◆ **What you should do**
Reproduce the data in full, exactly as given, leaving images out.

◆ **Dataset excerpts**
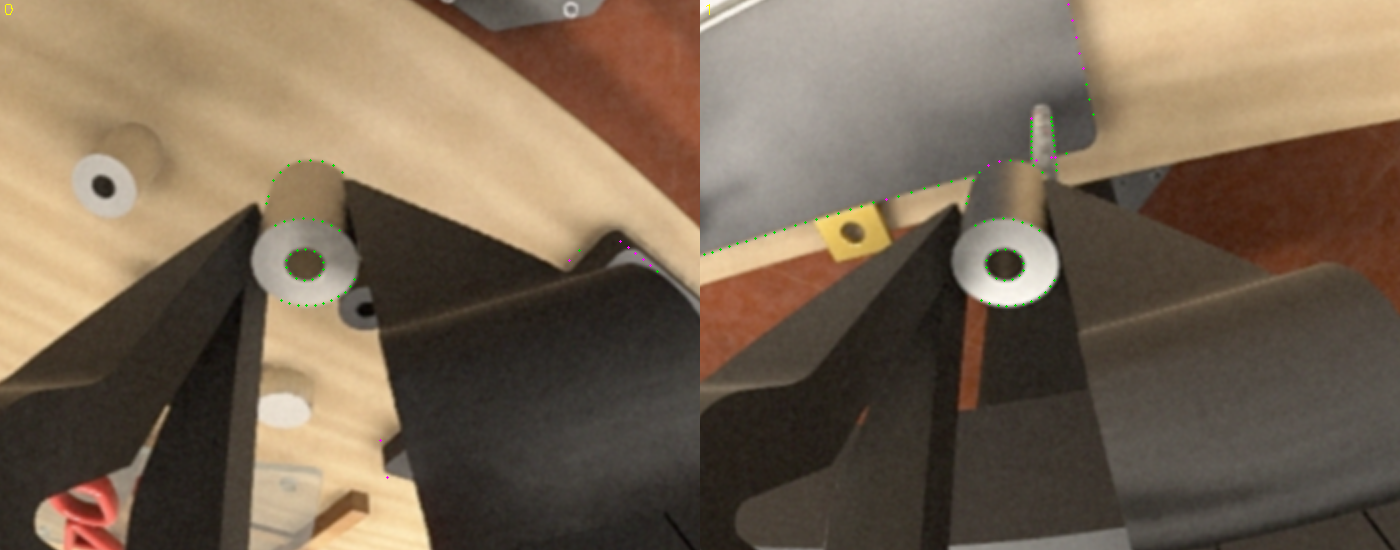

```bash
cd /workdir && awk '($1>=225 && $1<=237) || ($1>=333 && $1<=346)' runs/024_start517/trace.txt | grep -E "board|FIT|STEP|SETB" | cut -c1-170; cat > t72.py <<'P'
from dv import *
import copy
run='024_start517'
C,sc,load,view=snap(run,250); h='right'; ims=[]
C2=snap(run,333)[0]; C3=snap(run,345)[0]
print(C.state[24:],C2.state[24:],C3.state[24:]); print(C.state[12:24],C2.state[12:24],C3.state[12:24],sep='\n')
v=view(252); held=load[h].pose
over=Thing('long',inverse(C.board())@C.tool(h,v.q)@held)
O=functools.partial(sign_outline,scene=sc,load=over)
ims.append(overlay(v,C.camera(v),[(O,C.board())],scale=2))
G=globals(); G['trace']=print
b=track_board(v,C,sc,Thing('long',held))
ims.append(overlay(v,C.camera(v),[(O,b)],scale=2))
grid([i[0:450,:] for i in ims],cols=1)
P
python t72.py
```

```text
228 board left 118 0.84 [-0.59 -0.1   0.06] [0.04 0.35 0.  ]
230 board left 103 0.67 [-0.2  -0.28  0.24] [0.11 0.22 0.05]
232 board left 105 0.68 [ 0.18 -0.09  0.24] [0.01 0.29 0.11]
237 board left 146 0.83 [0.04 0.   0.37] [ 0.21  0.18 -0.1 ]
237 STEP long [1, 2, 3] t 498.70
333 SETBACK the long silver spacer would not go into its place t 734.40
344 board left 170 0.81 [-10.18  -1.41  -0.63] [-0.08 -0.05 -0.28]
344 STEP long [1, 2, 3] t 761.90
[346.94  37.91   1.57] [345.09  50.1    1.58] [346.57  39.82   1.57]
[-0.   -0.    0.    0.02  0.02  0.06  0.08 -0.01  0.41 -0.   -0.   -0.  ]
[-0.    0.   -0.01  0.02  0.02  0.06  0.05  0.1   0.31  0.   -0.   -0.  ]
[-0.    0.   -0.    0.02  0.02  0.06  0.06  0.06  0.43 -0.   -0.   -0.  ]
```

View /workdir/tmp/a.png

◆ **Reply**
```bash
cd /workdir && awk '($1>=225 && $1<=237) || ($1>=333 && $1<=346)' runs/024_start517/trace.txt | grep -E "board|FIT|STEP|SETB" | cut -c1-170; cat > t72.py <<'P'
from dv import *
import copy
run='024_start517'
C,sc,load,view=snap(run,250); h='right'; ims=[]
C2=snap(run,333)[0]; C3=snap(run,345)[0]
print(C.state[24:],C2.state[24:],C3.state[24:]); print(C.state[12:24],C2.state[12:24],C3.state[12:24],sep='\n')
v=view(252); held=load[h].pose
over=Thing('long',inverse(C.board())@C.tool(h,v.q)@held)
O=functools.partial(sign_outline,scene=sc,load=over)
ims.append(overlay(v,C.camera(v),[(O,C.board())],scale=2))
G=globals(); G['trace']=print
b=track_board(v,C,sc,Thing('long',held))
ims.append(overlay(v,C.camera(v),[(O,b)],scale=2))
grid([i[0:450,:] for i in ims],cols=1)
P
python t72.py
```

```text
228 board left 118 0.84 [-0.59 -0.1   0.06] [0.04 0.35 0.  ]
230 board left 103 0.67 [-0.2  -0.28  0.24] [0.11 0.22 0.05]
232 board left 105 0.68 [ 0.18 -0.09  0.24] [0.01 0.29 0.11]
237 board left 146 0.83 [0.04 0.   0.37] [ 0.21  0.18 -0.1 ]
237 STEP long [1, 2, 3] t 498.70
333 SETBACK the long silver spacer would not go into its place t 734.40
344 board left 170 0.81 [-10.18  -1.41  -0.63] [-0.08 -0.05 -0.28]
344 STEP long [1, 2, 3] t 761.90
[346.94  37.91   1.57] [345.09  50.1    1.58] [346.57  39.82   1.57]
[-0.   -0.    0.    0.02  0.02  0.06  0.08 -0.01  0.41 -0.   -0.   -0.  ]
[-0.    0.   -0.01  0.02  0.02  0.06  0.05  0.1   0.31  0.   -0.   -0.  ]
[-0.    0.   -0.    0.02  0.02  0.06  0.06  0.06  0.43 -0.   -0.   -0.  ]
```

View /workdir/tmp/a.png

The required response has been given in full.